Genetic marker analysis of three major carbohydrates in soybean seeds
Carbohydrate content sucrose, raffinose, and stachyose are one of the important seed quality traits in soybean. However, little is known about the genetics of these quantitative traits. Recombinant inbred lines (RIL) were developed from the interspecific hybridization between a Glycine max breeding line (V71-370) and a Glycine soja plant introduction (PI407162). The 308 RILs, each parent, and one cultivar were arranged in a randomized complete block design with two replications and planted at two locations in Virginia. The main objective of the first part of this research was to devise a quick, economical, and reliable HPLC methodology to determine the amount of sucrose, raffinose, and stachyose in soybean seeds.

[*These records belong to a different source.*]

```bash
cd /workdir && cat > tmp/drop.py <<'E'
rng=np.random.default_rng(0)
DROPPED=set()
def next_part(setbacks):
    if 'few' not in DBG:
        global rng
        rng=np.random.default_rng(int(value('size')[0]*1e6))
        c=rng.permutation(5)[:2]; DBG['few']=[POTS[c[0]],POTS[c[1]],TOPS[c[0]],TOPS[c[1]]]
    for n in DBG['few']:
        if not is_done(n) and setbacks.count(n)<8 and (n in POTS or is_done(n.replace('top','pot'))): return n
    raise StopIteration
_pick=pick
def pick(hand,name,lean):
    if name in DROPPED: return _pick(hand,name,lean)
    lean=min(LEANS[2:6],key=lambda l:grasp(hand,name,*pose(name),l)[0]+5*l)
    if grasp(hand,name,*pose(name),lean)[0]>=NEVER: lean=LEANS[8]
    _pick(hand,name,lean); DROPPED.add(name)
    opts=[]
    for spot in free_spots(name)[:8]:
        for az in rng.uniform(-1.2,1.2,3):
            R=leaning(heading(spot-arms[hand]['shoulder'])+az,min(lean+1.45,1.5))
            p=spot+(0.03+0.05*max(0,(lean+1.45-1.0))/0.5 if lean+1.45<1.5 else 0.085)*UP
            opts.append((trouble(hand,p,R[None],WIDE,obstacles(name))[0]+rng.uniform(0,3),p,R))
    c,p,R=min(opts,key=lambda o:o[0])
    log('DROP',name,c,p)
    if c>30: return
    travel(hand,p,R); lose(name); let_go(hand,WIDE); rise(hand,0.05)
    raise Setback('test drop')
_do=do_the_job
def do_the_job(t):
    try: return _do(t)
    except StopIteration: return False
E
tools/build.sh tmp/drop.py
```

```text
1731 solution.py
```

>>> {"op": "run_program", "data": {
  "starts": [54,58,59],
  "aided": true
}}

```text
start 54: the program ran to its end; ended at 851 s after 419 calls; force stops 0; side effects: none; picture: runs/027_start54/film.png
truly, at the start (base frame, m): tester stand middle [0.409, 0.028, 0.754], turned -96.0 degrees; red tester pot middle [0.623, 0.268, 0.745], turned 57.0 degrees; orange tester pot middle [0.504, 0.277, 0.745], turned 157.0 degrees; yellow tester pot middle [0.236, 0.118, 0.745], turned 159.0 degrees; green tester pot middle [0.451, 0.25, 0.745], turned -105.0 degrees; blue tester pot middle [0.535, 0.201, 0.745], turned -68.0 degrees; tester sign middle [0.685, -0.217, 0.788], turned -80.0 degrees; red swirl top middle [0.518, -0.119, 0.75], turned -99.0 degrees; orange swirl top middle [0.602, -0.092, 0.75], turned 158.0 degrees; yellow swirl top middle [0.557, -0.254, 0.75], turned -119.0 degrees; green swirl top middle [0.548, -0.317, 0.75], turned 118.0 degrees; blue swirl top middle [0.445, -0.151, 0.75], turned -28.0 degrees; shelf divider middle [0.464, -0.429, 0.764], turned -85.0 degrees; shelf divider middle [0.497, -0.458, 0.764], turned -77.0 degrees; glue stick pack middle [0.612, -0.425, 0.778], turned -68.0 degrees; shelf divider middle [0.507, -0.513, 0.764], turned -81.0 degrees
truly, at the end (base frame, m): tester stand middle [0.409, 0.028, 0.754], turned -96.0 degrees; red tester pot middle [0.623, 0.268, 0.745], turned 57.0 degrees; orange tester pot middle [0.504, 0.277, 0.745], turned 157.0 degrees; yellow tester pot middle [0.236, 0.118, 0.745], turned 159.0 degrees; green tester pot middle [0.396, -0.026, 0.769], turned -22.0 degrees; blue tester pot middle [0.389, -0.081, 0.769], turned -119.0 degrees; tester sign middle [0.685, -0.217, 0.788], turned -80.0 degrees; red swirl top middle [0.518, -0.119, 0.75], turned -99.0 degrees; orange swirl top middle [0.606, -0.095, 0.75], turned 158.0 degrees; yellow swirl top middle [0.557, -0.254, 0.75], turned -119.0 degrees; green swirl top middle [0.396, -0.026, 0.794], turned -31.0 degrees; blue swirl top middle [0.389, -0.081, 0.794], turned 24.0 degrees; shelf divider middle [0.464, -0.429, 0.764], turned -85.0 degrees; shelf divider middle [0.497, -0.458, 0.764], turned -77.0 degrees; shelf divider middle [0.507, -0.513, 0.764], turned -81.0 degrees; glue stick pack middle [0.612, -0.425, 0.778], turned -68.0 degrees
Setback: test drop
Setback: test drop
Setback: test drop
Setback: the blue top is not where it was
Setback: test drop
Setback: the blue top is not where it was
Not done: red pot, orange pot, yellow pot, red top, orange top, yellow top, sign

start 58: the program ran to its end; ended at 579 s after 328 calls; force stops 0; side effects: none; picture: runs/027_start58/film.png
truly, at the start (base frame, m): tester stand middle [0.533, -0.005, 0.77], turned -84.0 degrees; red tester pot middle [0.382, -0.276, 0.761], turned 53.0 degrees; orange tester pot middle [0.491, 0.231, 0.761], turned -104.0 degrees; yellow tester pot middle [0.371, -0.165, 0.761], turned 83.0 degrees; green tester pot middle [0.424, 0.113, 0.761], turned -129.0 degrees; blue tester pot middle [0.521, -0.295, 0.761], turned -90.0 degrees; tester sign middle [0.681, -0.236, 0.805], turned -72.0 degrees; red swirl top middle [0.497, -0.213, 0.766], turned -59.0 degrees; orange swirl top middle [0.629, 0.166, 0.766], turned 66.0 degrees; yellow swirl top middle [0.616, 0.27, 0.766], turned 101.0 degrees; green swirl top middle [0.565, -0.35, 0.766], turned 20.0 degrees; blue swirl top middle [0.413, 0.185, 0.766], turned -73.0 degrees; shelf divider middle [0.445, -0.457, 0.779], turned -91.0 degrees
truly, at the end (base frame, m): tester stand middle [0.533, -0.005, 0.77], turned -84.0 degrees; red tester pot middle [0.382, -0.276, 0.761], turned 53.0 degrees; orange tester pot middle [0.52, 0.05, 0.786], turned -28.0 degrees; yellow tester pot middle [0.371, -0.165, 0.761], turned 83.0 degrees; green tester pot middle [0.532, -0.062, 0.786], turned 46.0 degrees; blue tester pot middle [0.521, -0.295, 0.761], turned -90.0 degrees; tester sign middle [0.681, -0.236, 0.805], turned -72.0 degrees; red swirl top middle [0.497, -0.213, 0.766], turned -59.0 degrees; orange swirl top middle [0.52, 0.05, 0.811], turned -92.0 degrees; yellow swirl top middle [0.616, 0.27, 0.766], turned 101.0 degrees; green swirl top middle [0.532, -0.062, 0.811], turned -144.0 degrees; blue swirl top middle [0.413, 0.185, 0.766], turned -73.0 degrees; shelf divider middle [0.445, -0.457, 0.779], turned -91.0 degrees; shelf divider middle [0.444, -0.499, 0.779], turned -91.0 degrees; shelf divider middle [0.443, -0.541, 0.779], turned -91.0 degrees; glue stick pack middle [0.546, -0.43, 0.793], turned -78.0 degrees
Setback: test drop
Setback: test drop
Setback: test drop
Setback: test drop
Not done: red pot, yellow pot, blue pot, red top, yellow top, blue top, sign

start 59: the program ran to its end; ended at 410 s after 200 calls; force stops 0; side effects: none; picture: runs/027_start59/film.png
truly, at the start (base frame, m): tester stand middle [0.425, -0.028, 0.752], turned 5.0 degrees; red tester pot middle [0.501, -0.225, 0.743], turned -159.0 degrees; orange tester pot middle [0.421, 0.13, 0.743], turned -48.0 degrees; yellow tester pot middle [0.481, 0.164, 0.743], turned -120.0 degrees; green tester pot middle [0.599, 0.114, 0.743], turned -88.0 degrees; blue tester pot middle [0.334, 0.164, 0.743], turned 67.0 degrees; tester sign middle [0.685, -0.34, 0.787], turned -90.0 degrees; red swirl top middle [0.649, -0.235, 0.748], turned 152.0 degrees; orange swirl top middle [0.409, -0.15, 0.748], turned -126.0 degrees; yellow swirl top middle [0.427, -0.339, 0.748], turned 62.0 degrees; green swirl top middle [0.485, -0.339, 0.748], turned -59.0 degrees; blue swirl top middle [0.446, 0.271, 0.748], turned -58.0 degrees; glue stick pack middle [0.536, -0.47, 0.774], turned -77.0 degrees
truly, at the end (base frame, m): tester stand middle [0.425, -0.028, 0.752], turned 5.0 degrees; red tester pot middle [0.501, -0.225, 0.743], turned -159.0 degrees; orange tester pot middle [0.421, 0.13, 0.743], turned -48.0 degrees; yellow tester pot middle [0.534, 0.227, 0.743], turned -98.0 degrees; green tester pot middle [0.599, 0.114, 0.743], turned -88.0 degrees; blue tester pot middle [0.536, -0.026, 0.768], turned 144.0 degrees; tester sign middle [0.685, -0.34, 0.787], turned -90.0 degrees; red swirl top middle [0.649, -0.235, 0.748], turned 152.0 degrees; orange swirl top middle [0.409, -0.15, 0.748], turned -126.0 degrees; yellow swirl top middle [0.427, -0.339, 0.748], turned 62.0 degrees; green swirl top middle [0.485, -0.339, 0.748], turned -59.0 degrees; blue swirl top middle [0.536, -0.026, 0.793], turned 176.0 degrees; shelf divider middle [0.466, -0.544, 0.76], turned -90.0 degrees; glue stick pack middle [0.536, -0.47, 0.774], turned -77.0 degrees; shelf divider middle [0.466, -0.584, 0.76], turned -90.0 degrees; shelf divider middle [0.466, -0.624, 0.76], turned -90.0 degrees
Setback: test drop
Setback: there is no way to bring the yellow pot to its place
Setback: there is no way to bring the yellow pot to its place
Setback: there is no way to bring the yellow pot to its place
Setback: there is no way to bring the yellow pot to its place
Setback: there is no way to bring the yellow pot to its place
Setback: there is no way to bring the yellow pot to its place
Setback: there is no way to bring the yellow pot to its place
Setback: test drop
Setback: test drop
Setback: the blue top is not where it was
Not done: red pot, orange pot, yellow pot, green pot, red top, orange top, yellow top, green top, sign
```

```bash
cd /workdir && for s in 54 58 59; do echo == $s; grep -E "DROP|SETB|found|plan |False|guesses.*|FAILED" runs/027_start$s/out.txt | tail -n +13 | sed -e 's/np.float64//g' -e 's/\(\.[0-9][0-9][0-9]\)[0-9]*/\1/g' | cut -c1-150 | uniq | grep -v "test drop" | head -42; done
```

Concentration of sucrose, raffinose and stachyose are quantitative traits, which are hard to manipulate genetically due to the influence of genotype, environment, and genotype by environment interactions on seed chemical composition. The objectives of the second study were to evaluate agronomic and quality traits over locations and to study correlations among traits. The agronomic traits analyzed in this study included; maturity, plant canopy height, canopy spread, leaflet length, leaflet width, yield, and seed size. Seed quality traits studied were sucrose, raffinose, and stachyose content. Although some correlation coefficients were statistically significant at P<0.001, many were not large enough to be of practical value. A positive correlation was observed between all three sugars. Significant variation was observed among RILs and locations for all traits studied. Genotype by environment interaction was significant for all of the agronomic traits, but was not significant for seed sucrose, stachyose, or raffinose. Maturity, seed size, and sucrose content were highly heritable traits, whereas plant height, canopy spread, yield, leaf length, leaf width, stachyose content, and raffinose content had relatively low broad-sense heritabilities.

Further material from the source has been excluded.